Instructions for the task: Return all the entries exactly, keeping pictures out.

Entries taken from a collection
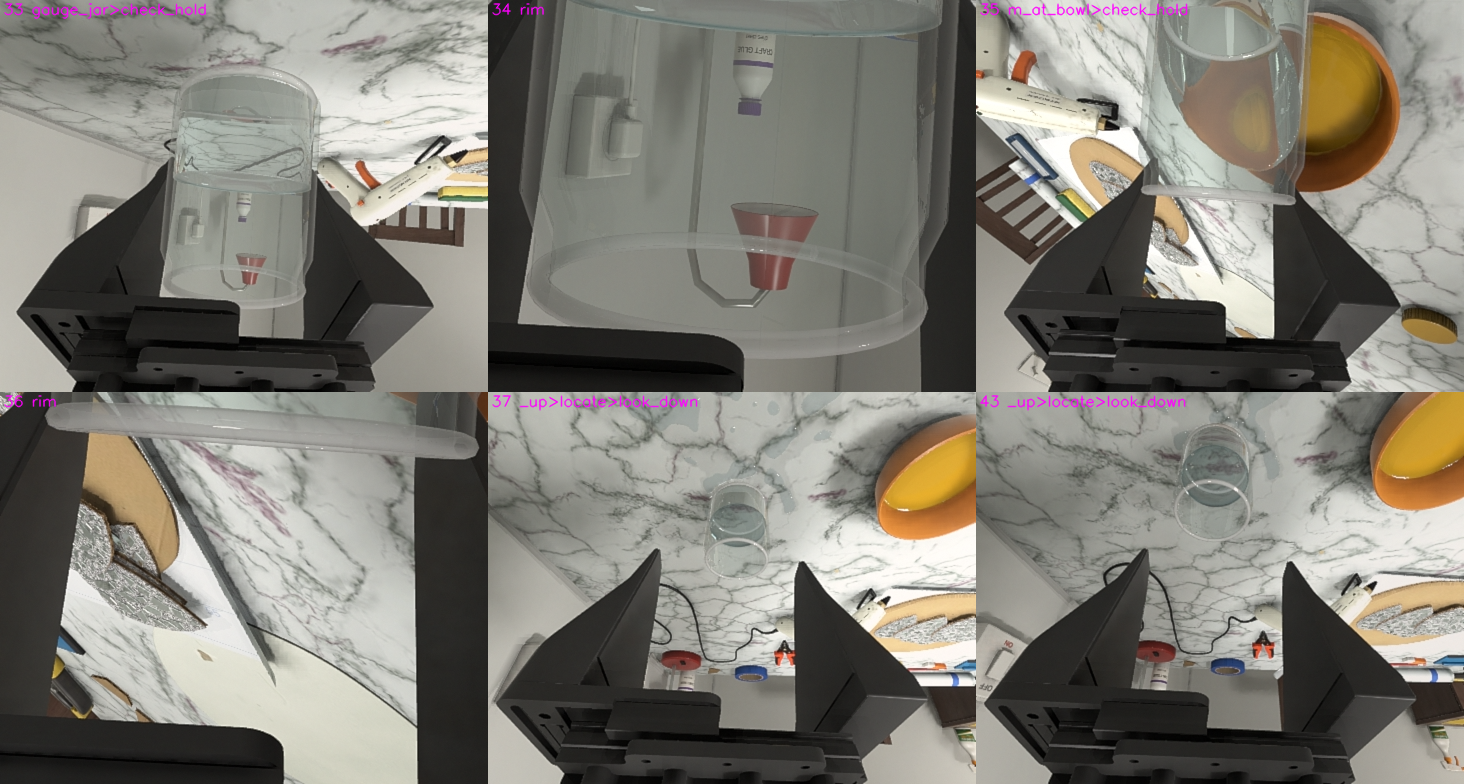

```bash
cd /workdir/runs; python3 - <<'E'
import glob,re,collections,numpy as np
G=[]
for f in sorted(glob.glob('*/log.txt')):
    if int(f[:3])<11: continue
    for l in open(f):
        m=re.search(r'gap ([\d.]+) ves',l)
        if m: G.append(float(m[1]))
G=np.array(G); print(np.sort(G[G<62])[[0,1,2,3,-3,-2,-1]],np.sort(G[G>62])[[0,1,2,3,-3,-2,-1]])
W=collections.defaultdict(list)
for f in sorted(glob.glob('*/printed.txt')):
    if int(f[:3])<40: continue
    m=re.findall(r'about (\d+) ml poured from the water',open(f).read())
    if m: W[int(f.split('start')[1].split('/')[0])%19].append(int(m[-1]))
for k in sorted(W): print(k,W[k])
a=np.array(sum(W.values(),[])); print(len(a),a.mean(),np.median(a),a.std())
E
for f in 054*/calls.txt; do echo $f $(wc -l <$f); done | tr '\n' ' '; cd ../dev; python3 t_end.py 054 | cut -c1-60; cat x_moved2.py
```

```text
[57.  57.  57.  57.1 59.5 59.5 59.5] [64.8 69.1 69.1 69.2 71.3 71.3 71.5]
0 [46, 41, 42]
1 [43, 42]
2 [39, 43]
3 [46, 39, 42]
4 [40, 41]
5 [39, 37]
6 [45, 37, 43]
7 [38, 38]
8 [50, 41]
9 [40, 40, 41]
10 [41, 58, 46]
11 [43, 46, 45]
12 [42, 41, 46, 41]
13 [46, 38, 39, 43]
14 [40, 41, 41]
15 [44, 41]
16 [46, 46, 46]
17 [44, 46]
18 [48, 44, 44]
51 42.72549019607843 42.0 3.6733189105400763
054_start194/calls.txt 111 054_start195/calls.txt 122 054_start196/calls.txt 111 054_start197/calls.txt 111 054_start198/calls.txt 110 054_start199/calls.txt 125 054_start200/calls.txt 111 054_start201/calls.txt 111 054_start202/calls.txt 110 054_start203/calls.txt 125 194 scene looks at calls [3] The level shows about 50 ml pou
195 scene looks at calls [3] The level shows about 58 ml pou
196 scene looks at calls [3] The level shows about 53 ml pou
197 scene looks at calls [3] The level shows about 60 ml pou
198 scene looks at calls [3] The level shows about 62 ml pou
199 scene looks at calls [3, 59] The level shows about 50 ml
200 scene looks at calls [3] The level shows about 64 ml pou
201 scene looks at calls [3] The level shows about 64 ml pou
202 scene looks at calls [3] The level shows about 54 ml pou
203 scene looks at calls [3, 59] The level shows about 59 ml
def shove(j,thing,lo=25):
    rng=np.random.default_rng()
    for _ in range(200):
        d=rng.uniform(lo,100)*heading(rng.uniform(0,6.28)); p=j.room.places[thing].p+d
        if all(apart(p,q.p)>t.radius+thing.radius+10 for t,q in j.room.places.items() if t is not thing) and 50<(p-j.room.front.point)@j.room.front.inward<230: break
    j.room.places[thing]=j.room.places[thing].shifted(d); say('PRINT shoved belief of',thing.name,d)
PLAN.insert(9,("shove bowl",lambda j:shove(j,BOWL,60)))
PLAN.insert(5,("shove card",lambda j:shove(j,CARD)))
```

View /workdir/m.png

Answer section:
```bash
cd /workdir/runs; python3 - <<'E'
import glob,re,collections,numpy as np
G=[]
for f in sorted(glob.glob('*/log.txt')):
    if int(f[:3])<11: continue
    for l in open(f):
        m=re.search(r'gap ([\d.]+) ves',l)
        if m: G.append(float(m[1]))
G=np.array(G); print(np.sort(G[G<62])[[0,1,2,3,-3,-2,-1]],np.sort(G[G>62])[[0,1,2,3,-3,-2,-1]])
W=collections.defaultdict(list)
for f in sorted(glob.glob('*/printed.txt')):
    if int(f[:3])<40: continue
    m=re.findall(r'about (\d+) ml poured from the water',open(f).read())
    if m: W[int(f.split('start')[1].split('/')[0])%19].append(int(m[-1]))
for k in sorted(W): print(k,W[k])
a=np.array(sum(W.values(),[])); print(len(a),a.mean(),np.median(a),a.std())
E
for f in 054*/calls.txt; do echo $f $(wc -l <$f); done | tr '\n' ' '; cd ../dev; python3 t_end.py 054 | cut -c1-60; cat x_moved2.py
```

```text
[57.  57.  57.  57.1 59.5 59.5 59.5] [64.8 69.1 69.1 69.2 71.3 71.3 71.5]
0 [46, 41, 42]
1 [43, 42]
2 [39, 43]
3 [46, 39, 42]
4 [40, 41]
5 [39, 37]
6 [45, 37, 43]
7 [38, 38]
8 [50, 41]
9 [40, 40, 41]
10 [41, 58, 46]
11 [43, 46, 45]
12 [42, 41, 46, 41]
13 [46, 38, 39, 43]
14 [40, 41, 41]
15 [44, 41]
16 [46, 46, 46]
17 [44, 46]
18 [48, 44, 44]
51 42.72549019607843 42.0 3.6733189105400763
054_start194/calls.txt 111 054_start195/calls.txt 122 054_start196/calls.txt 111 054_start197/calls.txt 111 054_start198/calls.txt 110 054_start199/calls.txt 125 054_start200/calls.txt 111 054_start201/calls.txt 111 054_start202/calls.txt 110 054_start203/calls.txt 125 194 scene looks at calls [3] The level shows about 50 ml pou
195 scene looks at calls [3] The level shows about 58 ml pou
196 scene looks at calls [3] The level shows about 53 ml pou
197 scene looks at calls [3] The level shows about 60 ml pou
198 scene looks at calls [3] The level shows about 62 ml pou
199 scene looks at calls [3, 59] The level shows about 50 ml
200 scene looks at calls [3] The level shows about 64 ml pou
201 scene looks at calls [3] The level shows about 64 ml pou
202 scene looks at calls [3] The level shows about 54 ml pou
203 scene looks at calls [3, 59] The level shows about 59 ml
def shove(j,thing,lo=25):
    rng=np.random.default_rng()
    for _ in range(200):
        d=rng.uniform(lo,100)*heading(rng.uniform(0,6.28)); p=j.room.places[thing].p+d
        if all(apart(p,q.p)>t.radius+thing.radius+10 for t,q in j.room.places.items() if t is not thing) and 50<(p-j.room.front.point)@j.room.front.inward<230: break
    j.room.places[thing]=j.room.places[thing].shifted(d); say('PRINT shoved belief of',thing.name,d)
PLAN.insert(9,("shove bowl",lambda j:shove(j,BOWL,60)))
PLAN.insert(5,("shove card",lambda j:shove(j,CARD)))
```

View /workdir/m.png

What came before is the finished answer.